2015 had its highs and lows. Unfortunately the low spots were way lower than the highs were high.
For the lows, I lost two students in June and had two more suffer significant injuries. Then this month I lost my new grandson, Nolan Luther. You can read my posts about these here. Scroll through the few personal blog posts that I wrote this year. The two most significant start with the word Sad.
It is through this haze of sadness that I write today. Because that’s what I do. Working through my grief, building shelves, cooking food for family and writing. I don’t have it in me to write fiction and I’ve wrote most of what I can for now. I’ll finish with some of the things that went right in 2015.
My birthday, February 15th, marked twenty years as an professional educator. I released the first o f two books: The short Deserted Lands novel, TOILS AND SNARES, on my oldest brother’s birthday, February 28th.

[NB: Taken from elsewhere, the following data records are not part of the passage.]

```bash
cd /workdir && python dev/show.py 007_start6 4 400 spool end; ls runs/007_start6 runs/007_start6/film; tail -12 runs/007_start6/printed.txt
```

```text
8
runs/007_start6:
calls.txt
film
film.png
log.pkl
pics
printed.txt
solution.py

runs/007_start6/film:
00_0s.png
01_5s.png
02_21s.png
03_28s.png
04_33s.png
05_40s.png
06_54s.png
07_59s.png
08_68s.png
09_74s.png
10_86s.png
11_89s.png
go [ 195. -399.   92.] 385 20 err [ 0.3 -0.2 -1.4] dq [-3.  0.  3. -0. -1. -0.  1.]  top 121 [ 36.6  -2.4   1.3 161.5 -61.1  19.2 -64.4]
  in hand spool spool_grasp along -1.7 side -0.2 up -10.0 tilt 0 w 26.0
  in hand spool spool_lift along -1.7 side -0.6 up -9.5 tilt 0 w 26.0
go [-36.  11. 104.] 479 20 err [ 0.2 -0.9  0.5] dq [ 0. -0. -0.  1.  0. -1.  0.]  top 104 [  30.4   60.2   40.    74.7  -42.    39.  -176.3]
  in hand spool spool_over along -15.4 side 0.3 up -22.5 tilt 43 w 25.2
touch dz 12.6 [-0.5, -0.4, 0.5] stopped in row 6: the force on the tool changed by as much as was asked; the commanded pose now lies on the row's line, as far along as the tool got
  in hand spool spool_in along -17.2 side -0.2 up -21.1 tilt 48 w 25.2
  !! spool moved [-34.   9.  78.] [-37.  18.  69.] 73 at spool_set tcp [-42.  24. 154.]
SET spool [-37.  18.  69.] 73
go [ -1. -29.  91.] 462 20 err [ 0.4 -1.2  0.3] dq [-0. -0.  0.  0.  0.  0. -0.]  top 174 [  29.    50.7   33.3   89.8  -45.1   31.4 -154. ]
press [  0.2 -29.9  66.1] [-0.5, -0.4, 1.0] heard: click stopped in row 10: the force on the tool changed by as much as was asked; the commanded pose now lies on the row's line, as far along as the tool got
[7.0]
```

Following the sad end of the school year, Elena and I took my youngest son, Ian to Italy for his high school trip, a tradition started by my parents with all his older siblings and cousins. We saw great art, opera, a street cellist, and many wonderful places: Rome, Florence, Venice, Verona and the foothills of the Dolomites. Other than intense heat, some allergies for Ian and my phone left behind in Vancouver, B.C., the trip was splendid.
After sending Ian to England for some time with his mom, aunt and grandmother (and a lot more chilly weather) Elena and I headed to Torino to visit her cousin. We loved Torino, the museums, the lower heat and the food. Then we headed south through Genoa to Cinque Terra for a night and then back to Rome and home.
At home, I headed to the finish line to STRAIGHT INTO DARKNESS, the sequel to my debut novel ALL IS SILENCE. I was pushing hard, but it was going hard. My deadline was a release party at Village Books on August 28th. I went to Worldcon, the Science Fiction and Fantasy convention, in Spokane. We arrived to an apocalyptic red sun from all the forest fires. I spent most of my time in the room trying to finish book II. But, alas, my computer died. The fan stopped working and I could not even get it to start for long enough to back up. My backups to the cloud had inexplicably stopped a few days before we left for Spokane. I took the last day to see people. Greg Bear remembering me was the highlight. He accepted a personally inscribed copy of my debut novel, and signed a copy of his new novel, WAR DOGS.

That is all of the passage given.